INFOSIA-GEM | CANICULE: les profiteurs du chaos
Pendant que l'on conseille aux Français de garder leurs factures, les géants du pétrole américain, eux, comptent leurs milliards. Découvrez comment des événements mondiaux se transforment en profits "insolents" pour certains, et ce que cela signifie pour vous.

Des profits "insolents"
Depuis les frappes du 28 février, le baril de Brent a bondi de près de 46 %, dépassant les 110 $ et frôlant parfois les 120 $. Cette montée spectaculaire des prix a créé un véritable jackpot pour certaines entreprises.

Le jackpot américain
Alors que le détroit d'Ormuz est bloqué, paralysant 20% du pétrole mondial, les majors américaines comme ExxonMobil et Chevron tournent à plein régime. Non dépendantes du Golfe Persique, elles vendent leur pétrole domestique au prix fort du marché mondial.
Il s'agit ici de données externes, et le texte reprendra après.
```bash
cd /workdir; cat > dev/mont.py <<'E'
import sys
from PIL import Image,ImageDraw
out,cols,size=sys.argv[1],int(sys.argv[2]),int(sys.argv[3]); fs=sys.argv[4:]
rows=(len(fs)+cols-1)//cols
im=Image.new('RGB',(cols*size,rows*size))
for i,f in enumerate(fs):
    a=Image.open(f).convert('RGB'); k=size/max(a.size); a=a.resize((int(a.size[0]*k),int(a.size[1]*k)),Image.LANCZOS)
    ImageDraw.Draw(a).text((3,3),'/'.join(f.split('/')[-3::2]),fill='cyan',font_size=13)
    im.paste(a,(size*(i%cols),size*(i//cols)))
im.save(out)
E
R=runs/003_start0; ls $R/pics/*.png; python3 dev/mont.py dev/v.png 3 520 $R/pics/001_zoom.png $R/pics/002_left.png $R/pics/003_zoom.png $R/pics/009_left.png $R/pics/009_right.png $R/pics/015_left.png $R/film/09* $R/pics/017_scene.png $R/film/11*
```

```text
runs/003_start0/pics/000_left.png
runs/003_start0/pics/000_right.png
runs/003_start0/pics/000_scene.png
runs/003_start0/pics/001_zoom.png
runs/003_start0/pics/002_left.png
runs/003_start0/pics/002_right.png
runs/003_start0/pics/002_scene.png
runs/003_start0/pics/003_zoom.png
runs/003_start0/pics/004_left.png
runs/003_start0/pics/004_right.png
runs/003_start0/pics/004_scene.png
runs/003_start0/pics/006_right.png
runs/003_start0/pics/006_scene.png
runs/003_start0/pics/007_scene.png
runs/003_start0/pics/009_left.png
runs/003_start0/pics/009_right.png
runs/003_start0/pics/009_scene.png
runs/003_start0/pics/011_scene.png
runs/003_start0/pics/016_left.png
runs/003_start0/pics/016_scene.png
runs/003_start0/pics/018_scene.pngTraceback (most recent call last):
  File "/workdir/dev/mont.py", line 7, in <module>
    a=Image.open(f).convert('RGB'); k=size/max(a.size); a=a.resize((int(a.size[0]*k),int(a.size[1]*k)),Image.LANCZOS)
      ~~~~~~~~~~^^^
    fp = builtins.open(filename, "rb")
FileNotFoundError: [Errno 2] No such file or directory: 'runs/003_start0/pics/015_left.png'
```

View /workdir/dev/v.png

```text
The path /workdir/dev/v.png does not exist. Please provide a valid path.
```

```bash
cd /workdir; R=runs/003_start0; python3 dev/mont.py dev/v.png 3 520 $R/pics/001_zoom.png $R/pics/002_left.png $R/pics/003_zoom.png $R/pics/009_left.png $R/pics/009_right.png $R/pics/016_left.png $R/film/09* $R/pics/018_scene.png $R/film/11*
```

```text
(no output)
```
Les analystes prévoient un surplus de profit de 47 milliards de dollars pour ces deux seuls géants si la situation perdure. Leurs actions ont grimpé de 5 à 7 % en seulement deux semaines.

Le GNL: le second jackpot
Le Gaz Naturel Liquéfié (GNL) représente le second jackpot. Suite aux frappes en Iran sur les installations du Qatar, deuxième producteur mondial, des entreprises américaines comme Cheniere et Venture Global récupèrent toutes les parts de marché en Europe et en Asie à des prix records. C'est un mouvement stratégique qui redessine la carte énergétique mondiale.
Qui paie la note ?
C'est le paradoxe: les États-Unis mènent la guerre, leurs entreprises s'enrichissent, mais le consommateur américain (et français) paie la note à la pompe, avec une augmentation moyenne de 24 % aux USA. Cette situation soulève des questions sur l'équité et la répartition des coûts en période de crise mondiale.